Over the past couple of years, many people in the Conejo Valley and beyond have struggled to buy a home. While affordability remains a challenge, there are encouraging signs that the situation is gradually improving and could continue to get better throughout the rest of the year. As Lawrence Yun, Chief Economist at the National Association of Realtors (NAR), notes:

“Housing affordability is improving ever so modestly, but it is moving in the right direction.”

Here's a look at the latest data on the three biggest factors affecting home affordability: mortgage rates, home prices, and wages.

  1. Mortgage Rates
    Mortgage rates have been fluctuating this year, ranging from the mid-6% to low 7% range.

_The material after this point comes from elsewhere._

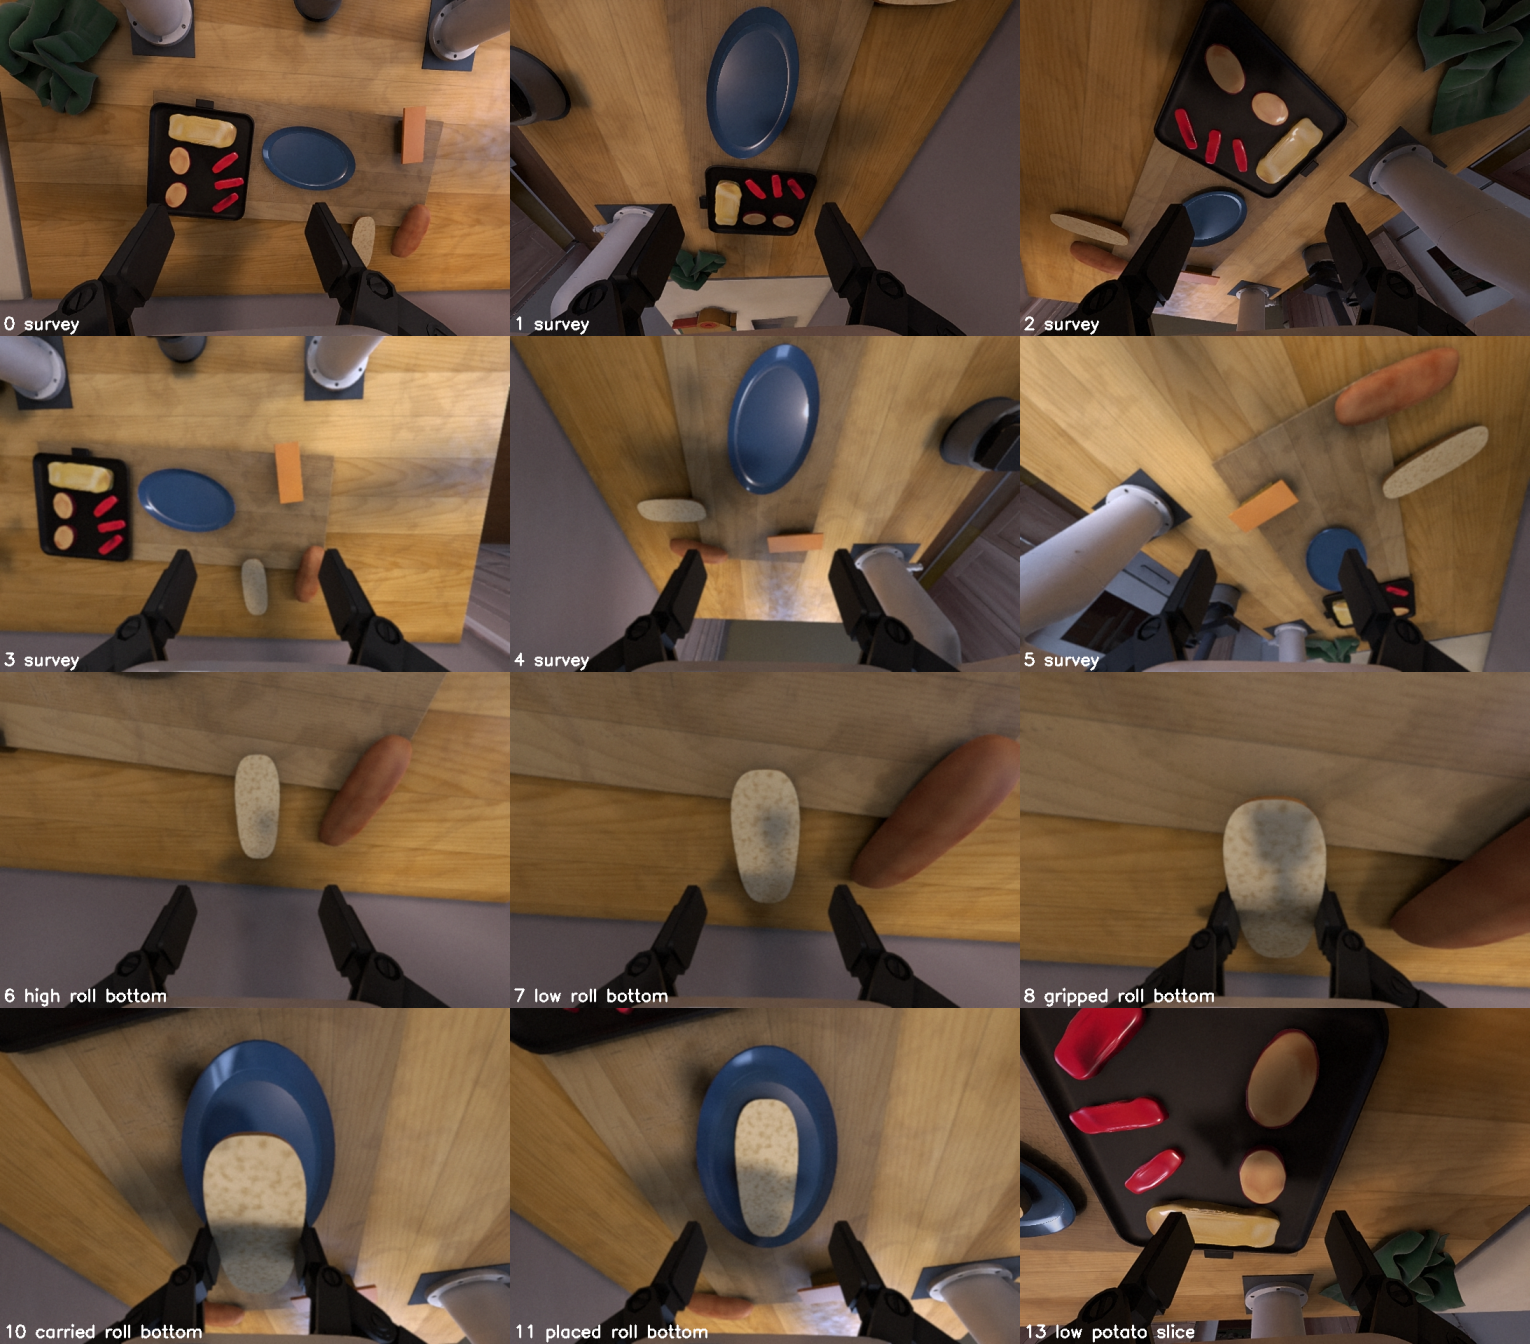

However, there is some positive news. Data from Freddie Mac indicates that rates have been trending downward overall since May.

Recent economic, employment, and inflation data have contributed to the recent improvement in mortgage rates. While some rate volatility is expected moving forward, experts suggest that if economic data continues to show signs of cooling, mortgage rates could keep declining. Even a small drop can make a significant difference, making it easier for you to afford the home you want because your monthly payment will be lower. Just don’t expect rates to return to 3%.

2. Home Prices
The second major factor to consider is home prices. Nationally, prices are still rising this year, but not as rapidly as they did a couple of years ago. The graph below, using home price data from Case-Shiller, illustrates this trend.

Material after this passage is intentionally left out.